Диалоги с Владимиром Спиваковым (Волков) - страница 121

Наутро я позвонил Роберту Бушкову, тогдашнему директору «Виртуозов Москвы», он организовал, чтобы прямо из аэропорта меня доставили в институт Склифосовского. Там собрали мои сломанные ребра и закатали меня в корсет.

Через десять дней я должен был дирижировать оркестром «Санта-Чечилии» в Риме на вручении премии папе римскому Иоанну Павлу II. А я с трудом двигаться могу, ни чихнуть, ни кашлянуть – боль дикая. Но пришлось взять себя в руки – не подводить же папу, в самом деле. Концерт прошел неплохо. Поужинать я забрел в любимый ресторанчик «Тре пупацци» – три куколки, значит. Знакомый хозяин посадил меня в уголок, и вдруг смотрю – буквально напротив сидит человек, очень похожий на Марчелло Мастроянни, который мне приветственно посылает аплодисменты. Я подзываю хозяина – простите, это не Марчелло Мастроянни? Он подтверждает: си, маэстро Мастроянни.

По старинному русскому обычаю отправляю ему бутылку кьянти, он тут же приглашает меня за столик. Разговорились, я ему рассказал о том, как его любят в России, сколько фильмов видел с его участием. А он вдруг у меня спрашивает:

– А почему у вас глаза такие грустные?

Я ему рассказал, какая история приключилась в Париже, и что сижу я в гипсовом корсете, и что мне очень больно даже бокал с вином поднять. И в свою очередь спрашиваю Мастроянни:

– А у вас почему такие грустные глаза? Вам-то о чем печалиться?

– Дело в том, что мне исполнилось недавно шестьдесят пять лет, и Феллини мне сказал: «Марчелло, тебе уже шестьдесят пять. Пора тебе начинать думать о смерти».

Он очень грустно и искренне ответил мне, как бываем мы откровенны со случайным попутчиком. Было видно, что эта мысль точит великого актера, по которому сохли женщины всего мира.

Спустя несколько лет после этой нашей встречи великий Марчелло Мастроянни заболел и ушел из жизни.

Булат Окуджава. «Сердце мое – перезрелое яблоко»

СПИВАКОВ: Я преклонялся перед этим человеком – и перед его личностью, и перед его талантом. Его песни – «Последний троллейбус», о комсомольской богине, об Арбате, из фильмов «Белорусский вокзал», «Звезда пленительного счастья» – это ведь баллады поколения.


ВОЛКОВ: Окуджава – это главный песенный фонд нашей жизни, созданный одним-единственным автором.

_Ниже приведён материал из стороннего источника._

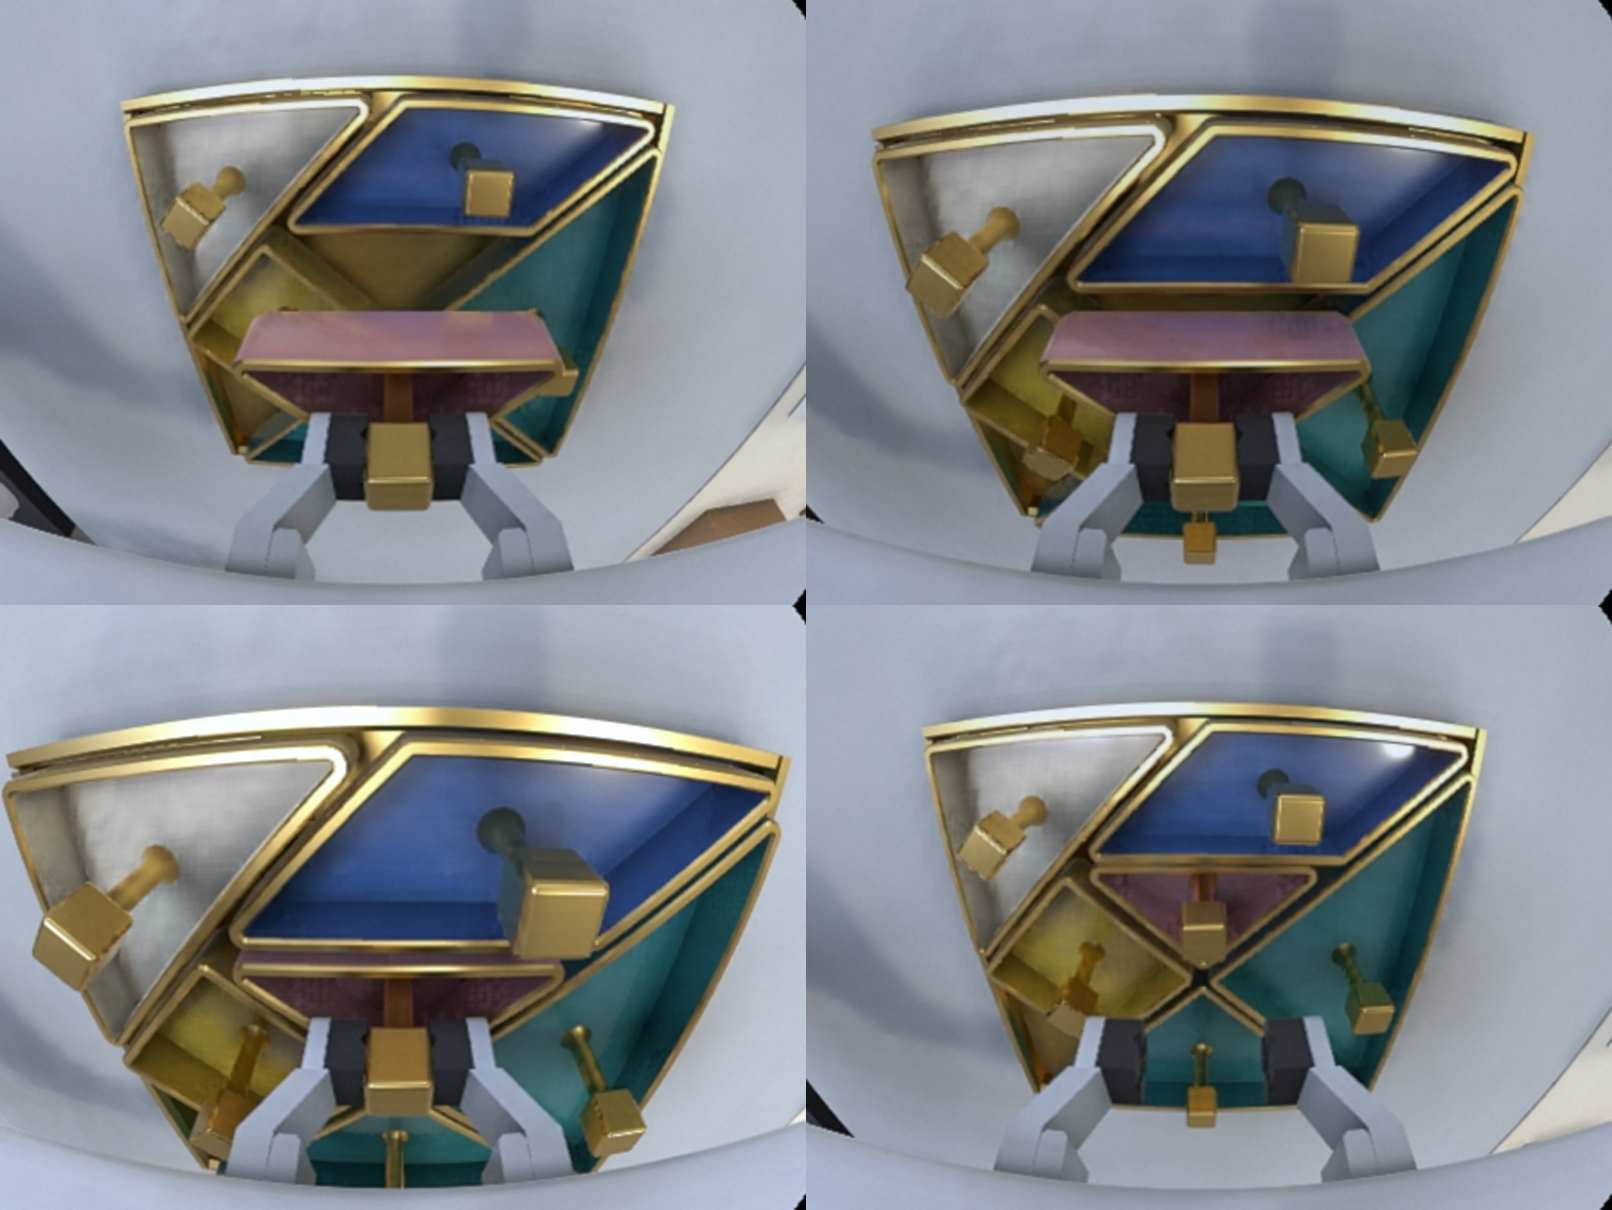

СПИВАКОВ: Галич, Окуджава, Высоцкий – они заложили совершенно новый для нас жанр бардовской песни, совпавший с бумом ленточных магнитофонов. Это было время, когда люди в СССР получили шанс слушать ту музыку, которую они хотят, а не ту, одобренную сверху, что разносилась из радиоприемников. Авторская песня произвела мирную революцию в сознании – в ней были и правда, и соль земли настоящей, пропущенные через сердце.